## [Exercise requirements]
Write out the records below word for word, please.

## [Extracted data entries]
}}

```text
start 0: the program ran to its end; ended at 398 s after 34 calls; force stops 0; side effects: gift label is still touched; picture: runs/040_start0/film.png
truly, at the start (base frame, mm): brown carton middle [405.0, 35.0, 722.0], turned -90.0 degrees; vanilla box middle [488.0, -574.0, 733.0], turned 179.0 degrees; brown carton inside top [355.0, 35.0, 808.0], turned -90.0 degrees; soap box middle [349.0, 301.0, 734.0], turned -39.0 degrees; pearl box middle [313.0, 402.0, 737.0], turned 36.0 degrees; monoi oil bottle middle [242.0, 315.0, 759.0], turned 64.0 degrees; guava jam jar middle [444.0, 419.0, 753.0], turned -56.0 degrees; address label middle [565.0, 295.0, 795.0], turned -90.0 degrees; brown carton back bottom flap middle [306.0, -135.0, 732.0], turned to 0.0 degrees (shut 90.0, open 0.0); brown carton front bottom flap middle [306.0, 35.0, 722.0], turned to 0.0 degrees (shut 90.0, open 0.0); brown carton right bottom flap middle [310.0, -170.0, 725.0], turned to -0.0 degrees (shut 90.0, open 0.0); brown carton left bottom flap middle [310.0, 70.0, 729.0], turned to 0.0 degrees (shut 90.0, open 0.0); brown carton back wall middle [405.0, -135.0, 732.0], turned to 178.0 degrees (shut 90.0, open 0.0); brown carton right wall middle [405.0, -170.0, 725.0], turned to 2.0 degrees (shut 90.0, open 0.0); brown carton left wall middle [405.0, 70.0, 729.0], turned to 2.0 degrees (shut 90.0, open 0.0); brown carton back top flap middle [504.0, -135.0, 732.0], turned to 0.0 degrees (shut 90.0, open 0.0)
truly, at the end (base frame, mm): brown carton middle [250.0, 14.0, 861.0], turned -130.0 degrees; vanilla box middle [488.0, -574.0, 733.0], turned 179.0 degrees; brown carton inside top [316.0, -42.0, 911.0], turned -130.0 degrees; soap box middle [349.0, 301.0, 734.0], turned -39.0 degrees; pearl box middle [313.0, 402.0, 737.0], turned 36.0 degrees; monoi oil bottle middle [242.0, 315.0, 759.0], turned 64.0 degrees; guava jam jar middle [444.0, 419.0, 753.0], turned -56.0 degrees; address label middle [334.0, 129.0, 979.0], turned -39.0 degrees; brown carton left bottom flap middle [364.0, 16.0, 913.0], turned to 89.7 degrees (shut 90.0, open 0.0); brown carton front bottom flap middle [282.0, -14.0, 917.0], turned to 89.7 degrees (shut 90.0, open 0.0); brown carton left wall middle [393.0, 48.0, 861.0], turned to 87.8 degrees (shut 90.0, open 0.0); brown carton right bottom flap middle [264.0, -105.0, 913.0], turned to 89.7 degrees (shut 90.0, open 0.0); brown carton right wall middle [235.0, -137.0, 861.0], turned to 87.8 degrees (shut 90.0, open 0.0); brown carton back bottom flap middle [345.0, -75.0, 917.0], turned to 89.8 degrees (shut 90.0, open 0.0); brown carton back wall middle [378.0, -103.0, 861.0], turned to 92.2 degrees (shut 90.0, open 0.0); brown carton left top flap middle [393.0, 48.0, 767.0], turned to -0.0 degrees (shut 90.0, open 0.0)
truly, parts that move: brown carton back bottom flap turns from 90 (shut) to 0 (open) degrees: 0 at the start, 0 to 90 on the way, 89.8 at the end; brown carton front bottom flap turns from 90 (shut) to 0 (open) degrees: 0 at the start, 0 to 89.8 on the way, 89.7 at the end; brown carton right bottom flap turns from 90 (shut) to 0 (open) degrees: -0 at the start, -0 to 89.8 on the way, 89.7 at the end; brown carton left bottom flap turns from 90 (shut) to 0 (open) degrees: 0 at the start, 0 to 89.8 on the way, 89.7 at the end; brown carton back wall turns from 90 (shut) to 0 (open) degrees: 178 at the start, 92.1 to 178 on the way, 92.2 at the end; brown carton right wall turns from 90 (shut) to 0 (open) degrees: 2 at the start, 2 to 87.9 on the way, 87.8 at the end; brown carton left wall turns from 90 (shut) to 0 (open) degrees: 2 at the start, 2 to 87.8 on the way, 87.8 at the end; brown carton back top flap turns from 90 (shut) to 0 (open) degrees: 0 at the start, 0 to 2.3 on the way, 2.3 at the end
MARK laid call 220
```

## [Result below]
}}

```text
start 0: the program ran to its end; ended at 398 s after 34 calls; force stops 0; side effects: gift label is still touched; picture: runs/040_start0/film.png
truly, at the start (base frame, mm): brown carton middle [405.0, 35.0, 722.0], turned -90.0 degrees; vanilla box middle [488.0, -574.0, 733.0], turned 179.0 degrees; brown carton inside top [355.0, 35.0, 808.0], turned -90.0 degrees; soap box middle [349.0, 301.0, 734.0], turned -39.0 degrees; pearl box middle [313.0, 402.0, 737.0], turned 36.0 degrees; monoi oil bottle middle [242.0, 315.0, 759.0], turned 64.0 degrees; guava jam jar middle [444.0, 419.0, 753.0], turned -56.0 degrees; address label middle [565.0, 295.0, 795.0], turned -90.0 degrees; brown carton back bottom flap middle [306.0, -135.0, 732.0], turned to 0.0 degrees (shut 90.0, open 0.0); brown carton front bottom flap middle [306.0, 35.0, 722.0], turned to 0.0 degrees (shut 90.0, open 0.0); brown carton right bottom flap middle [310.0, -170.0, 725.0], turned to -0.0 degrees (shut 90.0, open 0.0); brown carton left bottom flap middle [310.0, 70.0, 729.0], turned to 0.0 degrees (shut 90.0, open 0.0); brown carton back wall middle [405.0, -135.0, 732.0], turned to 178.0 degrees (shut 90.0, open 0.0); brown carton right wall middle [405.0, -170.0, 725.0], turned to 2.0 degrees (shut 90.0, open 0.0); brown carton left wall middle [405.0, 70.0, 729.0], turned to 2.0 degrees (shut 90.0, open 0.0); brown carton back top flap middle [504.0, -135.0, 732.0], turned to 0.0 degrees (shut 90.0, open 0.0)
truly, at the end (base frame, mm): brown carton middle [250.0, 14.0, 861.0], turned -130.0 degrees; vanilla box middle [488.0, -574.0, 733.0], turned 179.0 degrees; brown carton inside top [316.0, -42.0, 911.0], turned -130.0 degrees; soap box middle [349.0, 301.0, 734.0], turned -39.0 degrees; pearl box middle [313.0, 402.0, 737.0], turned 36.0 degrees; monoi oil bottle middle [242.0, 315.0, 759.0], turned 64.0 degrees; guava jam jar middle [444.0, 419.0, 753.0], turned -56.0 degrees; address label middle [334.0, 129.0, 979.0], turned -39.0 degrees; brown carton left bottom flap middle [364.0, 16.0, 913.0], turned to 89.7 degrees (shut 90.0, open 0.0); brown carton front bottom flap middle [282.0, -14.0, 917.0], turned to 89.7 degrees (shut 90.0, open 0.0); brown carton left wall middle [393.0, 48.0, 861.0], turned to 87.8 degrees (shut 90.0, open 0.0); brown carton right bottom flap middle [264.0, -105.0, 913.0], turned to 89.7 degrees (shut 90.0, open 0.0); brown carton right wall middle [235.0, -137.0, 861.0], turned to 87.8 degrees (shut 90.0, open 0.0); brown carton back bottom flap middle [345.0, -75.0, 917.0], turned to 89.8 degrees (shut 90.0, open 0.0); brown carton back wall middle [378.0, -103.0, 861.0], turned to 92.2 degrees (shut 90.0, open 0.0); brown carton left top flap middle [393.0, 48.0, 767.0], turned to -0.0 degrees (shut 90.0, open 0.0)
truly, parts that move: brown carton back bottom flap turns from 90 (shut) to 0 (open) degrees: 0 at the start, 0 to 90 on the way, 89.8 at the end; brown carton front bottom flap turns from 90 (shut) to 0 (open) degrees: 0 at the start, 0 to 89.8 on the way, 89.7 at the end; brown carton right bottom flap turns from 90 (shut) to 0 (open) degrees: -0 at the start, -0 to 89.8 on the way, 89.7 at the end; brown carton left bottom flap turns from 90 (shut) to 0 (open) degrees: 0 at the start, 0 to 89.8 on the way, 89.7 at the end; brown carton back wall turns from 90 (shut) to 0 (open) degrees: 178 at the start, 92.1 to 178 on the way, 92.2 at the end; brown carton right wall turns from 90 (shut) to 0 (open) degrees: 2 at the start, 2 to 87.9 on the way, 87.8 at the end; brown carton left wall turns from 90 (shut) to 0 (open) degrees: 2 at the start, 2 to 87.8 on the way, 87.8 at the end; brown carton back top flap turns from 90 (shut) to 0 (open) degrees: 0 at the start, 0 to 2.3 on the way, 2.3 at the end
MARK laid call 220
```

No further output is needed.